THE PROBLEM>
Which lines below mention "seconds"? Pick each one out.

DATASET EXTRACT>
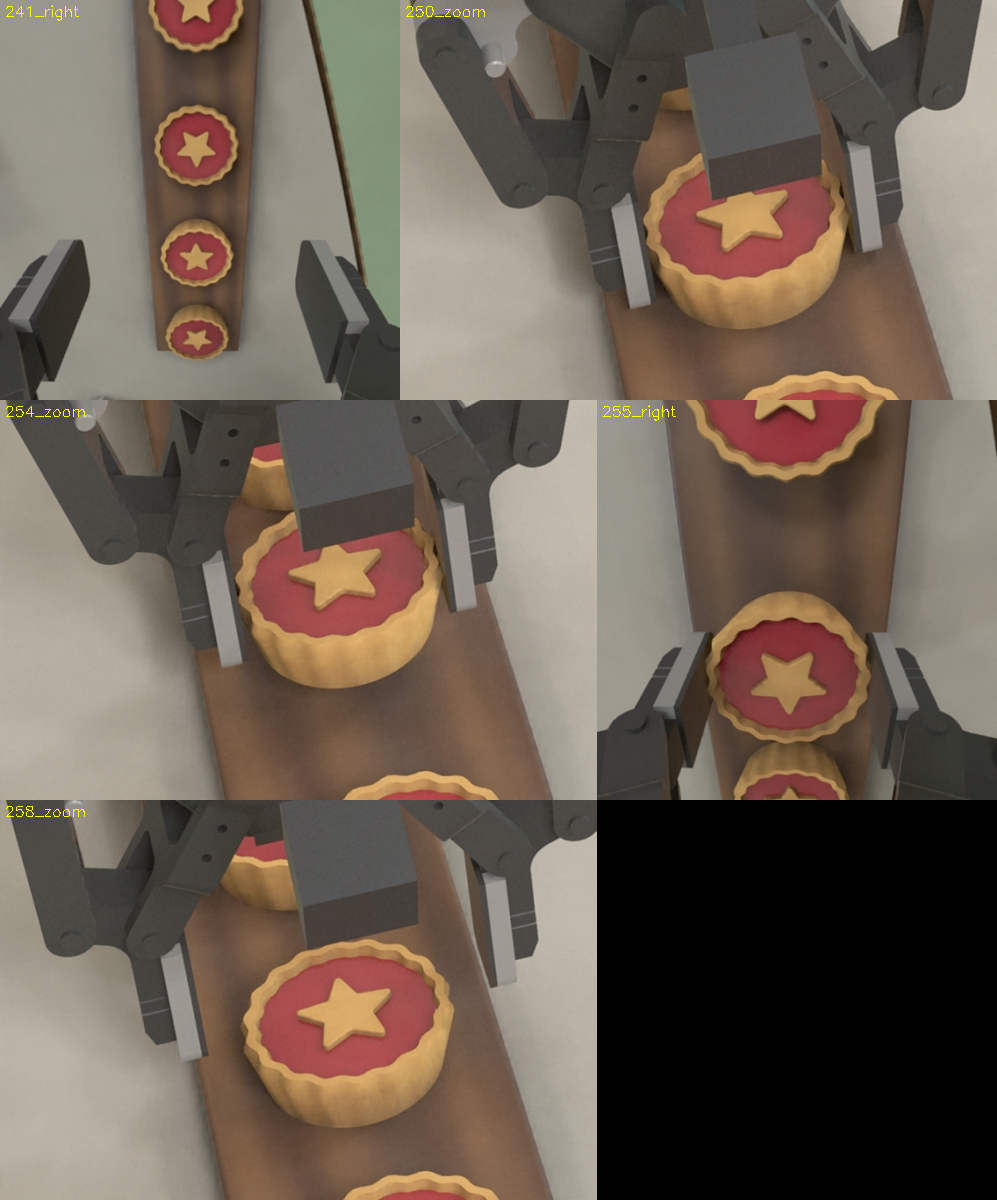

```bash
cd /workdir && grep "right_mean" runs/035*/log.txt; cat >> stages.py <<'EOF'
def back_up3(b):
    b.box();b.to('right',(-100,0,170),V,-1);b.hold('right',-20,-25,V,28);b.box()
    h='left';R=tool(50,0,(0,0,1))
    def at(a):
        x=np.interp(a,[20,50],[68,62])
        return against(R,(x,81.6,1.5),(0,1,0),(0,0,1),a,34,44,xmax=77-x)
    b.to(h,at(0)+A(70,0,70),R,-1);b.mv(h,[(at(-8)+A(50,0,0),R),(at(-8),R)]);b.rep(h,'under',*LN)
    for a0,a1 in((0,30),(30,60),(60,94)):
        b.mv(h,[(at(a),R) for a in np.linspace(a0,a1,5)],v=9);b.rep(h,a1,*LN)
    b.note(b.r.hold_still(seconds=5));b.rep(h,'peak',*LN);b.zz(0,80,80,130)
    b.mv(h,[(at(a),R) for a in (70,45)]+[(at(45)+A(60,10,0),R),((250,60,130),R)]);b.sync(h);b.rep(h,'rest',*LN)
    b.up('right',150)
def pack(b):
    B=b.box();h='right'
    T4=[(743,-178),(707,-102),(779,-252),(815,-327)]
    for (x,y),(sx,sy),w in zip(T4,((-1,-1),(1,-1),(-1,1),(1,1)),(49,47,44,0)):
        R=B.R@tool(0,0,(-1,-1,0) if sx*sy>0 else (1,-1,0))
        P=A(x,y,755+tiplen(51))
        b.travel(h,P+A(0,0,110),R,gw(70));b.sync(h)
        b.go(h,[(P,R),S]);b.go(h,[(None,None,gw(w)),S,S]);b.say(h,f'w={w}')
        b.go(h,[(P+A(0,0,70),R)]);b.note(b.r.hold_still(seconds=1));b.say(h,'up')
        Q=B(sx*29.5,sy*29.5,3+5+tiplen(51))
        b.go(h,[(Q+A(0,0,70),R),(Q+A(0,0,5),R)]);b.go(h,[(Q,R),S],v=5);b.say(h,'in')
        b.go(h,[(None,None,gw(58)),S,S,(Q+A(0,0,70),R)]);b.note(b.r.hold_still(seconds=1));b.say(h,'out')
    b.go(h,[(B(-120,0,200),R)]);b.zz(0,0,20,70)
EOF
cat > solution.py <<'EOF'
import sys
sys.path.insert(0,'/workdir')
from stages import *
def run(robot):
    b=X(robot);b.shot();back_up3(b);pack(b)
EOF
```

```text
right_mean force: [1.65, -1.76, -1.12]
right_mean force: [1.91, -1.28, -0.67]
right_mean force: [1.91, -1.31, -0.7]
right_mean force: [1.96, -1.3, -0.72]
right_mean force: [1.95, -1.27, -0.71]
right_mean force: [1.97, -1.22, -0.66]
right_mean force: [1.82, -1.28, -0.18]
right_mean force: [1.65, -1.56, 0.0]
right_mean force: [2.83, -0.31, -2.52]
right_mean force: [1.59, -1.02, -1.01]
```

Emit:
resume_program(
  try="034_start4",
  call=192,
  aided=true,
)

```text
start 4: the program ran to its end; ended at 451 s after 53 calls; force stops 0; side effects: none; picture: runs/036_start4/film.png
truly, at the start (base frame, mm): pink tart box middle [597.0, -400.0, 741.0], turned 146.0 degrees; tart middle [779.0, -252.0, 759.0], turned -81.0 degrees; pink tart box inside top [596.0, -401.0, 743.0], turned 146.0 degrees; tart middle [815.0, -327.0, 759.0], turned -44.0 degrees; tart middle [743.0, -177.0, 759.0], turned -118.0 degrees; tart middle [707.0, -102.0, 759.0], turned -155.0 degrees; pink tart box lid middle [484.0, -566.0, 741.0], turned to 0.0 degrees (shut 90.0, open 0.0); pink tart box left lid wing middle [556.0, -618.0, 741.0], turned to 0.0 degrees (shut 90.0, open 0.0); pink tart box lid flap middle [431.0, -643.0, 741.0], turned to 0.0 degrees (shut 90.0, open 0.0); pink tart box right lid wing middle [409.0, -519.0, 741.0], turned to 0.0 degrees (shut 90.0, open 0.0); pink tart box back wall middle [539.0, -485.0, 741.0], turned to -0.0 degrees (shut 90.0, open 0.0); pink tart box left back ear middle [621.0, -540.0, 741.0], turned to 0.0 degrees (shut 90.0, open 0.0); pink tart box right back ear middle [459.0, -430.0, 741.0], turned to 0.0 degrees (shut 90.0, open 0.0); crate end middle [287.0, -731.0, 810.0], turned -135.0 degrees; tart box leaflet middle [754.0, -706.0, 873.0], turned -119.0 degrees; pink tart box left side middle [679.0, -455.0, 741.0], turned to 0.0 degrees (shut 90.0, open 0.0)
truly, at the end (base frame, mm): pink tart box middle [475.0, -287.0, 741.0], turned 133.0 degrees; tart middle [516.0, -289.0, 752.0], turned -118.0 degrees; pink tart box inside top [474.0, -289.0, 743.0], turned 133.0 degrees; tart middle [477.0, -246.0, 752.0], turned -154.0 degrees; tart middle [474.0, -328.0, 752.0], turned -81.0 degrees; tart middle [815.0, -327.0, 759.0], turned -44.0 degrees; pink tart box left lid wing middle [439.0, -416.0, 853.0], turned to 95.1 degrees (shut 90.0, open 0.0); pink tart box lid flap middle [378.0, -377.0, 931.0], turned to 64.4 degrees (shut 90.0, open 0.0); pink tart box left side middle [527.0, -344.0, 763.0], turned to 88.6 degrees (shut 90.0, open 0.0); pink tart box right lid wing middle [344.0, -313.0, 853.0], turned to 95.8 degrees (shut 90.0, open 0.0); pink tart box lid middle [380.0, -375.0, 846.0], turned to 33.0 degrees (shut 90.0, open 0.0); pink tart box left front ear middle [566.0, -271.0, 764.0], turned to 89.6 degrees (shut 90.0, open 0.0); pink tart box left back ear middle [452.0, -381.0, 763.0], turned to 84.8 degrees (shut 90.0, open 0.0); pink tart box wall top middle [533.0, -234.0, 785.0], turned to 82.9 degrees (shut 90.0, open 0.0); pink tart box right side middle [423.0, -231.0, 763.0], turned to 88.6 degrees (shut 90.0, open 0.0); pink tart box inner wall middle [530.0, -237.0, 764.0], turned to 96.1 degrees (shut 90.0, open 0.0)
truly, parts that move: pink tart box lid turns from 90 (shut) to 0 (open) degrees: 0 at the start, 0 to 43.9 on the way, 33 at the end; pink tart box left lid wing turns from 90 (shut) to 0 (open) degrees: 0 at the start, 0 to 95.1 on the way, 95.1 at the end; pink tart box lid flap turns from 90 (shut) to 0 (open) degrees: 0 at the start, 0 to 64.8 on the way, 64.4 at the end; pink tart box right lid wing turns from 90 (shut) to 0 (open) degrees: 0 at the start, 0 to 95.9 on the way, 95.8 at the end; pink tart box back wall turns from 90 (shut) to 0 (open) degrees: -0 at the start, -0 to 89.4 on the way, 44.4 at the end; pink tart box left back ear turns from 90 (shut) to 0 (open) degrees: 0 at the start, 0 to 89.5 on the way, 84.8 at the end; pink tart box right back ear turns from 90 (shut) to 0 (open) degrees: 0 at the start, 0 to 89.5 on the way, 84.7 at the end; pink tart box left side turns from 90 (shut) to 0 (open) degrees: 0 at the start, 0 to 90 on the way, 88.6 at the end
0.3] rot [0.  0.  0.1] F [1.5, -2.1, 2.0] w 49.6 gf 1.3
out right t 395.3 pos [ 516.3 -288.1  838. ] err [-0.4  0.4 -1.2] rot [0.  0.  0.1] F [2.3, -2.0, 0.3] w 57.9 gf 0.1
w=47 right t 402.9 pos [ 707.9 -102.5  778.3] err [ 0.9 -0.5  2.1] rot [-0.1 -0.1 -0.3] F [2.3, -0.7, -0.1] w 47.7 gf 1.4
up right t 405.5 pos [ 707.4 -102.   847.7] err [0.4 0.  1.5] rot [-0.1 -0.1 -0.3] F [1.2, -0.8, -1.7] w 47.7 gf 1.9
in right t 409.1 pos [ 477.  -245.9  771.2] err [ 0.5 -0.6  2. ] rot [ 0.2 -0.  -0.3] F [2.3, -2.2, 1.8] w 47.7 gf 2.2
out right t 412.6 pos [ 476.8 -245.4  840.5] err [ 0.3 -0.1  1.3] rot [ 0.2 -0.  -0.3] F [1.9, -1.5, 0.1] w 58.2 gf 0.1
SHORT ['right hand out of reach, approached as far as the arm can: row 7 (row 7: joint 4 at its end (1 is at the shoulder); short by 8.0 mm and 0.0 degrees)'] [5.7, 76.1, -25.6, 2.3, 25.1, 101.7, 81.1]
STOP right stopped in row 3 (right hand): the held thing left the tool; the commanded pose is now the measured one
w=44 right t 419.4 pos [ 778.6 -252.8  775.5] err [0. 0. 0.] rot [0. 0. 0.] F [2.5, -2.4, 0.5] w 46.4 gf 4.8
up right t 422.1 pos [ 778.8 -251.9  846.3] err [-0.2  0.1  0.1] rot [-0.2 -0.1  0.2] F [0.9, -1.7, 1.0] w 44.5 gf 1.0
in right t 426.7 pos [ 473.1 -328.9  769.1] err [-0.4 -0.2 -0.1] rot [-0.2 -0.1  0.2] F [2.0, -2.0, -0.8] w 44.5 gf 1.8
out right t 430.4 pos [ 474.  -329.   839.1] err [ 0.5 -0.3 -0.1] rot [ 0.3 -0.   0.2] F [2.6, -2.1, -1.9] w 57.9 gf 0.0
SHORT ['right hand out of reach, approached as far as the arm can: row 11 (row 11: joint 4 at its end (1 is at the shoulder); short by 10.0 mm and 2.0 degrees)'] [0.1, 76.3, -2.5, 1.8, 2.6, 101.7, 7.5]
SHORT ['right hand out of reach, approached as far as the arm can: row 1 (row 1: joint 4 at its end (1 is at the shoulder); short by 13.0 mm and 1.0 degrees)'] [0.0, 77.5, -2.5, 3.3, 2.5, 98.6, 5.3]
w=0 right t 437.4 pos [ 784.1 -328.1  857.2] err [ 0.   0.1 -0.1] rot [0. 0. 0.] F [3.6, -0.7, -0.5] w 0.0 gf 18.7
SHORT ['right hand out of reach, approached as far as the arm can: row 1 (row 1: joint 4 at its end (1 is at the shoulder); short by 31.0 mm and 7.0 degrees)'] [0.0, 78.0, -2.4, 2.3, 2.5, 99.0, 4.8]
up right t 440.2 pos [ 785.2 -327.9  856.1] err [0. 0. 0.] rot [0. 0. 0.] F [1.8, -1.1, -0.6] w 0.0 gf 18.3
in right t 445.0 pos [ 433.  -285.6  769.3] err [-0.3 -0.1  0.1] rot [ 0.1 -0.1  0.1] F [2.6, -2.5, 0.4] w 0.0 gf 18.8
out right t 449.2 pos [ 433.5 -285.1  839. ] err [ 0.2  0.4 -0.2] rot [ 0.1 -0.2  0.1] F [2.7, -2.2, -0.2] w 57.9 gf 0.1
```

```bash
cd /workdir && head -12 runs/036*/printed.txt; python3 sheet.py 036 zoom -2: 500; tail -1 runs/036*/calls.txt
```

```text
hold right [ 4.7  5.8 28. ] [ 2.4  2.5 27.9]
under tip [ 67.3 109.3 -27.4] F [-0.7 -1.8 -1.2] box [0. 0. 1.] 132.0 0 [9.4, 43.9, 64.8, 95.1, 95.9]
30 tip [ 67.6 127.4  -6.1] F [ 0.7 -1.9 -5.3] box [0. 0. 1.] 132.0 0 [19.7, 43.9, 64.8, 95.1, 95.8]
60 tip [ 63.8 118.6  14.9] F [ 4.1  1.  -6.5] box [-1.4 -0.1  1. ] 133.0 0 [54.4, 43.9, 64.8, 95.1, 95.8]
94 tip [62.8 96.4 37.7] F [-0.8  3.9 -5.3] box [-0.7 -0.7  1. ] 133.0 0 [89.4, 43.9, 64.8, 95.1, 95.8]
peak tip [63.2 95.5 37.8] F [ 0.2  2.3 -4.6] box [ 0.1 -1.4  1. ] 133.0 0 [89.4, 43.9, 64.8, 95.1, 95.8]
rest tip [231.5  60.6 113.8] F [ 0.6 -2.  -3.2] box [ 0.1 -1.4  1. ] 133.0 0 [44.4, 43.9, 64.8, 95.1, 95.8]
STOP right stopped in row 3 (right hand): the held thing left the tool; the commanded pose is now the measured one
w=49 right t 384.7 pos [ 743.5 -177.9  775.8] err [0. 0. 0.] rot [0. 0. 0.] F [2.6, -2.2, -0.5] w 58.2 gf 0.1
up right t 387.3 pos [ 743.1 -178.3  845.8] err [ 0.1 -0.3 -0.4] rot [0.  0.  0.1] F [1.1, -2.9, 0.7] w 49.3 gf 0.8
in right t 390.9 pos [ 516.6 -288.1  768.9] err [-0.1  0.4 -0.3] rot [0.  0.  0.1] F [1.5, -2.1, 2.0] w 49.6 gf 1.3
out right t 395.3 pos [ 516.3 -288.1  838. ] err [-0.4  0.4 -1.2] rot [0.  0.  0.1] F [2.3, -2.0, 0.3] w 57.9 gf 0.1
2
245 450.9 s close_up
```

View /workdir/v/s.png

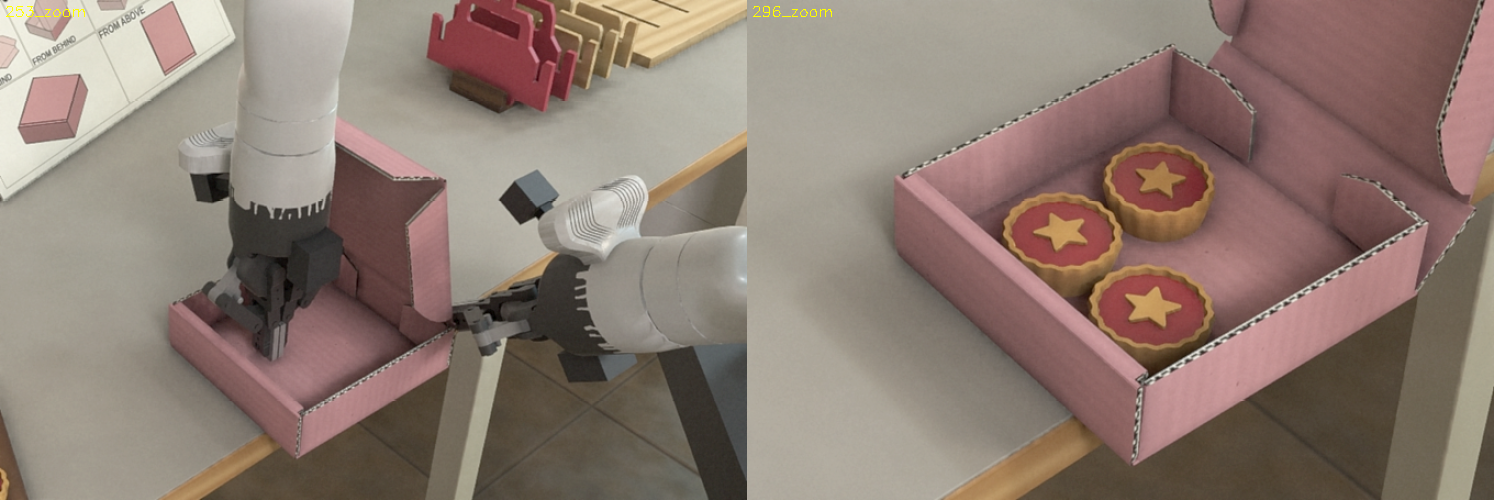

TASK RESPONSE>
    b.note(b.r.hold_still(seconds=5));b.rep(h,'peak',*LN);b.zz(0,80,80,130)
        b.go(h,[(P+A(0,0,70),R)]);b.note(b.r.hold_still(seconds=1));b.say(h,'up')
        b.go(h,[(None,None,gw(58)),S,S,(Q+A(0,0,70),R)]);b.note(b.r.hold_still(seconds=1));b.say(h,'out')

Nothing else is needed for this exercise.